The controls consisted of four heavy duty analog top fire sticks (basically flight sticks), one controlling each paddle, with each player controlling a pair of paddles. I feel these controls were a little bit too much for most people. It is hard enough to play games like Robotron 2084 that simply have two 8-way joysticks, trying to handle two analog sticks at the same time with buttons on them is just more than most people can handle.

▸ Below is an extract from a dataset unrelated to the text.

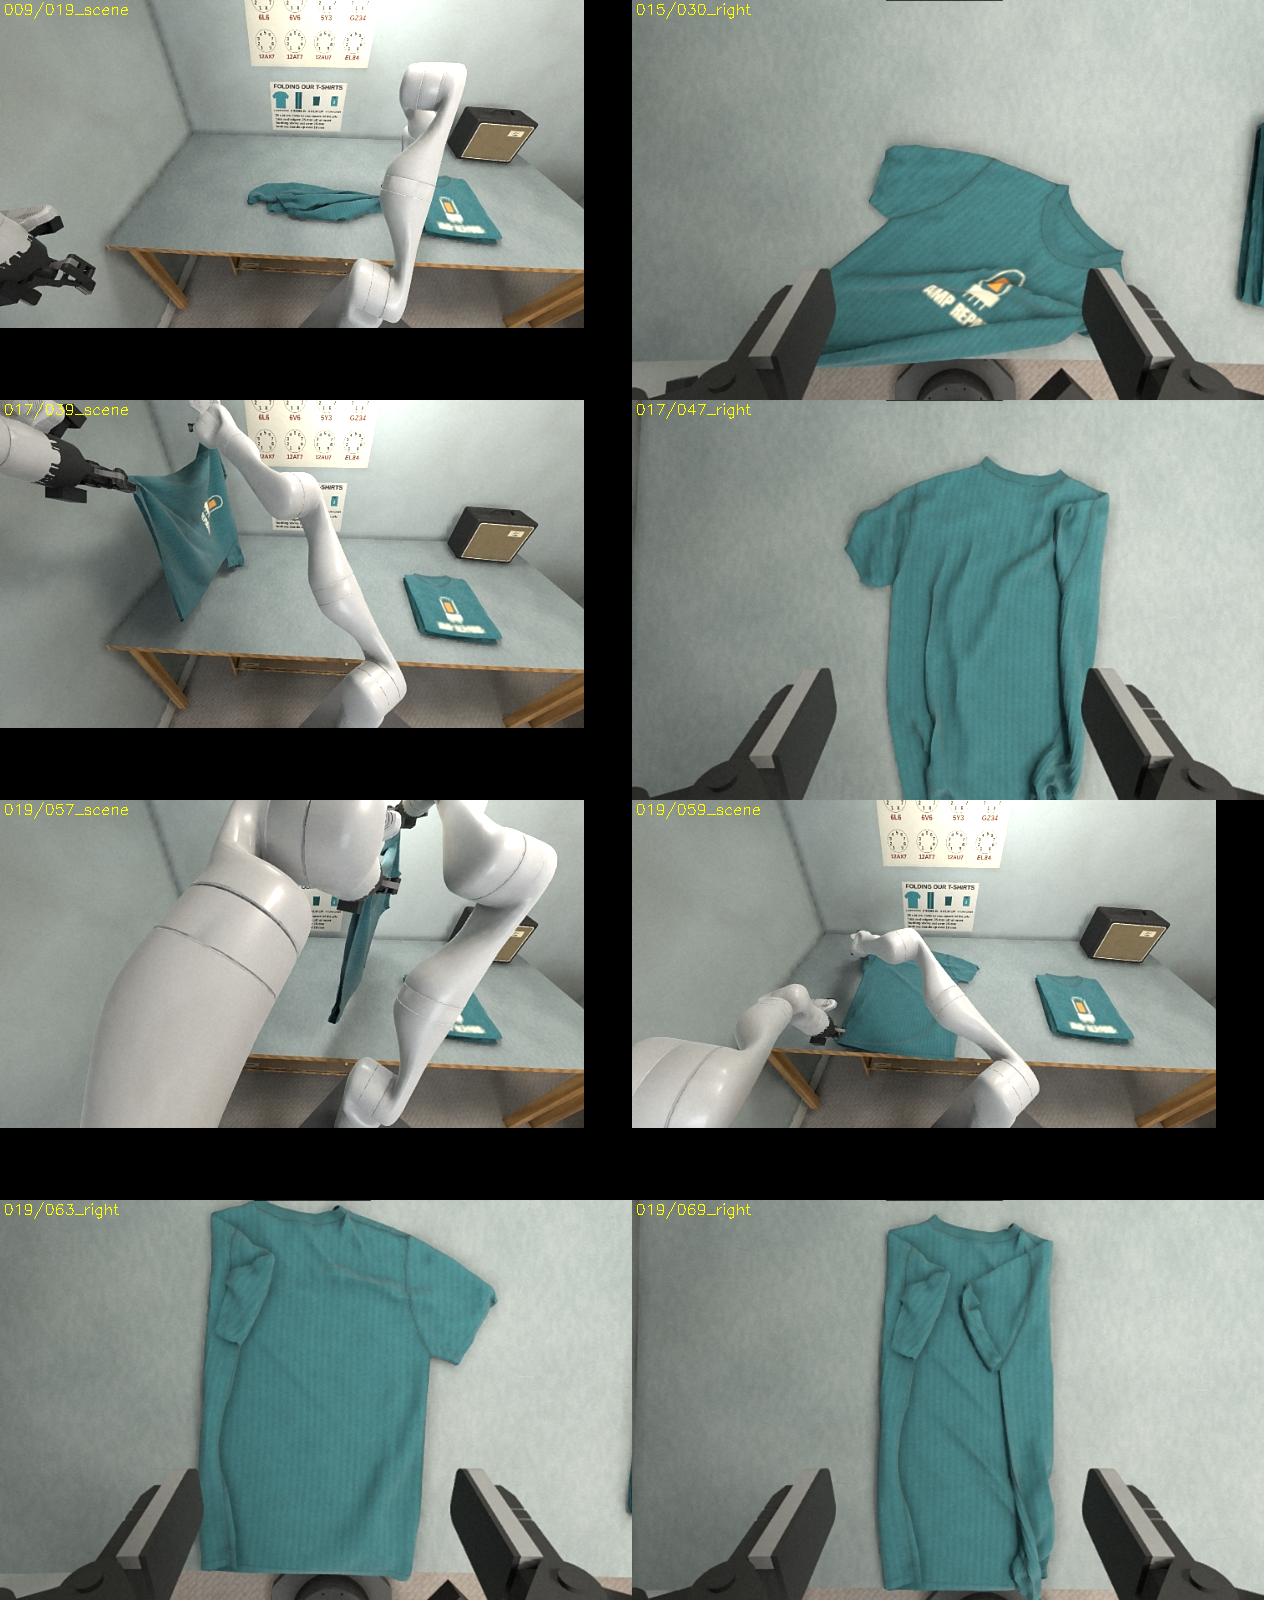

The game itself was run by a single circuit board that contained exactly zero processors running at zero mhz, along with zero ram, and no information stored in EPROMS. In fact the entire thing was done with analog circuits and logic gates. You could actually copy this game perfectly just by soldering up an identical circuit board, there was no game code to copy, just hardware. The game is displayed on a modified 23" black and white television with the tuner removed. In the past I have successfully replaced these displays with other television models with only minor modifications.


Where to play

Actually, you can't really play this game anywhere. It is not emulated by any current software (not even MAME), and would be hard to do because it would require emulating analog circuits. It would be much easier to simply clone this title, than it would be to emulate it. Which is really too bad, because it is pretty sweet; well it is pretty sweet for a Pong clone.

You may want to add this to your arcade game collection. But you are probably going to have a really hard time finding one that still works. If you do manage to find one, then it will probably be fairly cheap. Most 70s era ball and paddle games sell for very affordable prices, but any individual early 70s title besides Pong will be almost impossible to locate, and this game is no exception to that rule.